Der Mann wird sich an dem Tag vor Gericht ausführlich rechtfertigen. Er wird langatmig seine Expertise zum Verbotsgesetz vortragen, gegen das er nie verstoßen habe.
Die Verteidigung
Er betont mehrmals: „Ich bin kein Straftäter mehr. Ich wäre blöd, denn ich habe eine Familie.“ Die inkriminierende Bekleidung hätte er nur im Ausland getragen, wo dies nicht strafbar sei. Bücher aus der Nazi-Zeit besitze er „allenfalls aus geschichtshistorischem Interesse“. Er beteuert, „keine Meinung“ zum Holocaust zu haben. Erst auf mehrmalige Nachfrage ringt er sich durch zu sagen, er finde „Tötung und Massenhinrichtungen schlecht, auch in der Zeit des Nationalsozialismus“. Fügt aber hinzu: „Aber was hat die Vergangenheit mit der Gegenwart zu tun?“ Trotz wortreicher Beteuerungen gelingt es ihm nicht, zu erklären, wie Formulierungen wie „die goldenen sechs Jahren nach dem Anschluss“, oder die „Befreiung von den Befreiern“ nicht als Glorifizierung des Nationalsozialismus verstanden werden könnten.
Das Urteil
Um etwa 21.30 Uhr ziehen sich die Geschworenen zur Beratung zurück. Zwei breitschultrige Justizwachebeamte führen Manuel E. vorübergehend wieder ab. Erst um ein Uhr nachts verkündet die Richterin das Urteil: Schuldspruch in den meisten Anklagepunkten. „Neun Jahre Haft.“ Aus der letzten Reihe ist ein Ausruf zu vernehmen: „Dreckspack!“ Von ebendort hört man das laute Schluchzen der Ehefrau des Angeklagten. Die Richterin führt aus, Manuel E. habe sich über einen besonders langen Zeitraum nationalsozialistisch wiederbetätigt, sogar noch, als schon gegen ihn ermittelt wurde. Er weise einschlägige Vorstrafen auf, daher das harte Urteil. Sie fügt hinzu, bei E. habe es „keine mildernden Gründe“ gegeben, die das Strafmaß reduzieren würden. Auch Andreas Peham vom DÖW findet die lange Strafe nachvollziehbar: „Das Urteil ist angesichts der Vorstrafen, der fehlenden Einsicht und Reue und der damit zu erwartenden fortgesetzten neonazistischen Aktivitäten in meinen Augen gerechtfertigt“ sagt er.

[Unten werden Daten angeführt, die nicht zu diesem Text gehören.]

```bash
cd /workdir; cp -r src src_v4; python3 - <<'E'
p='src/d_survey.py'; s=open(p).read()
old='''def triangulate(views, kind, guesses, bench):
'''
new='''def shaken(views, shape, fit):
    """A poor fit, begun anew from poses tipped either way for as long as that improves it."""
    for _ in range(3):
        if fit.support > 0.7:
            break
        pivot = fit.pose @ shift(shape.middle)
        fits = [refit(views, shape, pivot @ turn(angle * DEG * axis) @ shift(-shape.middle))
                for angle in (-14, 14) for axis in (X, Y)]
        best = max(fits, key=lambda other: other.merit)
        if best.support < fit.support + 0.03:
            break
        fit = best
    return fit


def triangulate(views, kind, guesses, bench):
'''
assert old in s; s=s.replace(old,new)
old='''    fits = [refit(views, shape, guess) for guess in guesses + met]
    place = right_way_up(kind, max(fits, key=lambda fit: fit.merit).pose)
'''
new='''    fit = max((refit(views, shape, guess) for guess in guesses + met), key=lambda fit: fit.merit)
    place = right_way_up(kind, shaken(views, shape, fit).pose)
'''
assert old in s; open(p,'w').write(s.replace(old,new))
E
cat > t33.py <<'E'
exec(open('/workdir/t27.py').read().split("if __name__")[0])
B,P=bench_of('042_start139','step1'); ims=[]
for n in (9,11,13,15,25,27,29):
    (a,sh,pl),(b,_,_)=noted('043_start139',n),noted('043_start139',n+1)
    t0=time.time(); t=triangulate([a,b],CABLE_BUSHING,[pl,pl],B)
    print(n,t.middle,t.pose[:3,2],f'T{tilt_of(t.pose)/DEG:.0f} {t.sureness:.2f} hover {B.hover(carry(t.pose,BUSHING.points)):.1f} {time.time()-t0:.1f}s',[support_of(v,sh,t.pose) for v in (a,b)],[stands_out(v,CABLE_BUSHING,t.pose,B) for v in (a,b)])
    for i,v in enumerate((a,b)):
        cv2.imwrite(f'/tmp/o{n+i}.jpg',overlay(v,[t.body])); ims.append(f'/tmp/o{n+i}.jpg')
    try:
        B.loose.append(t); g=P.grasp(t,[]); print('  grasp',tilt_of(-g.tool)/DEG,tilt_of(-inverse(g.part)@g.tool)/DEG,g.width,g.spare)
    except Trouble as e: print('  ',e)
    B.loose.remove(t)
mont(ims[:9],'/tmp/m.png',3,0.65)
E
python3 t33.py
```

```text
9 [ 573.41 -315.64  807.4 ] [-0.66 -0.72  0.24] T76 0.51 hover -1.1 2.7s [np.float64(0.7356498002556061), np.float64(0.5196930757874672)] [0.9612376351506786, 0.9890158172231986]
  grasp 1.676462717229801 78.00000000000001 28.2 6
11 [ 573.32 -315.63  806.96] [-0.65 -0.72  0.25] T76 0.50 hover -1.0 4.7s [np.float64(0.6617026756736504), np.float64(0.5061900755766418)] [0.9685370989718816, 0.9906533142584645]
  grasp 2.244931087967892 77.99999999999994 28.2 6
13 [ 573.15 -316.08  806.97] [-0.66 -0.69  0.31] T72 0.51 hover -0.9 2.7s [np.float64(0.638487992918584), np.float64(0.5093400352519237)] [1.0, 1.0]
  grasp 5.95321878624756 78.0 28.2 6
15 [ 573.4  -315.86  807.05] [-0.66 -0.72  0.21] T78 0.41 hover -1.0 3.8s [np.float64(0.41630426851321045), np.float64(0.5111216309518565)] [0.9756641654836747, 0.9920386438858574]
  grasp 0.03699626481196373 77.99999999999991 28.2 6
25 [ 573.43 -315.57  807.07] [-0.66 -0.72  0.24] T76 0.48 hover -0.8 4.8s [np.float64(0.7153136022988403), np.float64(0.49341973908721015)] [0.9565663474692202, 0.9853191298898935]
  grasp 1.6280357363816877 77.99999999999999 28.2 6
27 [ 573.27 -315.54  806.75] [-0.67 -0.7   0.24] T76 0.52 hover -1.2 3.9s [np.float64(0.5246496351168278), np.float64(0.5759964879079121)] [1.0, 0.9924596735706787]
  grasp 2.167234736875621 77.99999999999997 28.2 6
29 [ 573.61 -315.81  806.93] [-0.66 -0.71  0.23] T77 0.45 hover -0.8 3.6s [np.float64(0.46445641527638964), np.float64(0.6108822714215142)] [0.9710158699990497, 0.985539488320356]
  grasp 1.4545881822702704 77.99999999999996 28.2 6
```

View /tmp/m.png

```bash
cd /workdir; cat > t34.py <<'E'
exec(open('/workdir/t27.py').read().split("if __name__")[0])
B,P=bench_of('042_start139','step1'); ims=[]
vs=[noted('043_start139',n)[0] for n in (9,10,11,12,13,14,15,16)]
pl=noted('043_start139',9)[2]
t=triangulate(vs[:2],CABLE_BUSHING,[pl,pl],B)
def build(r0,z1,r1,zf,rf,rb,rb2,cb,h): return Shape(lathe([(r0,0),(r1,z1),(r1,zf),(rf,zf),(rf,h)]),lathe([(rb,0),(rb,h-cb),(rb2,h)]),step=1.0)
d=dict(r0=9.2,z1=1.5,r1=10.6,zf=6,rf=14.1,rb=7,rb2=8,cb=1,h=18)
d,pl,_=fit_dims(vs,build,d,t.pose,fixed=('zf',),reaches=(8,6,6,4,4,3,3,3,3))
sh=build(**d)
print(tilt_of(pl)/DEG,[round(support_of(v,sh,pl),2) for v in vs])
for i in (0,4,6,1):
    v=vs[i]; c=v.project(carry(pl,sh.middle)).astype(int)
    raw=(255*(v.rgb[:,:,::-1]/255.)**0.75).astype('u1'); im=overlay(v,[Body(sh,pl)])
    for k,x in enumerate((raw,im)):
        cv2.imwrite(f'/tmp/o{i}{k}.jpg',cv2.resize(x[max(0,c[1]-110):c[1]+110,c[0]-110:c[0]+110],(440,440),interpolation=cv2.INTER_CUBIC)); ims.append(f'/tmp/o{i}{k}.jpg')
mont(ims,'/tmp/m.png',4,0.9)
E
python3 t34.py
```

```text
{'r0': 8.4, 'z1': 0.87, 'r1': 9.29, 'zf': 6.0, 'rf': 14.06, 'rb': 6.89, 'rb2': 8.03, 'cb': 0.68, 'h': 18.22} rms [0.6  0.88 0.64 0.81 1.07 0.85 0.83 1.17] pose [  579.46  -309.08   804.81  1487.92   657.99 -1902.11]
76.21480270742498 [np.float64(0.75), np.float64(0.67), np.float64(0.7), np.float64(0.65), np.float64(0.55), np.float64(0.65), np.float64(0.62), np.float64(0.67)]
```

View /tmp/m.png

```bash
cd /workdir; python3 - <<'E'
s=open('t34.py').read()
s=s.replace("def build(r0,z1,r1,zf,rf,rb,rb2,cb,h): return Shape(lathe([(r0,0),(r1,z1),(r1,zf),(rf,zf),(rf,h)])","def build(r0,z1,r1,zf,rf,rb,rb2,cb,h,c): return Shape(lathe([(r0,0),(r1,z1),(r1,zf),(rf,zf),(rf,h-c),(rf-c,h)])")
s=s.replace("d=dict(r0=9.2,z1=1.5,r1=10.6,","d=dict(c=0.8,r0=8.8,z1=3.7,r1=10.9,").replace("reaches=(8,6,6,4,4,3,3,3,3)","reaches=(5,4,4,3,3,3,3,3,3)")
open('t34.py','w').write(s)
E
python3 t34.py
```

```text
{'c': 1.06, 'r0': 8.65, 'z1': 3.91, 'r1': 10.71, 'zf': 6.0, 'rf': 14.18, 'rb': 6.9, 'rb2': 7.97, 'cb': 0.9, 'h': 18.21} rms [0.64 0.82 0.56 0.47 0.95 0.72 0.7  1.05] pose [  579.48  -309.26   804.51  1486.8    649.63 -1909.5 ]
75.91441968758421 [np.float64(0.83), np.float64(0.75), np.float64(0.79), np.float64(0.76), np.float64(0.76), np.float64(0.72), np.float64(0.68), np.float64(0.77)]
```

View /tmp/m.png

Ein ganz ähnliches Urteil erntete ein Kärntner Neonazi vor zwei Jahren, der jahrelang Musik mit antisemitischen und rassistischen Texten verbreitet hatte. Seine zehnjährige Haftstrafe wurde in zweiter Instanz bestätigt. Auch Manuel E. und sein Anwalt erbaten sich Montagnacht Bedenkzeit in der Frage, ob sie noch Berufung gegen das Urteil einbringen wollen. Die Frist dafür endete Freitagabend.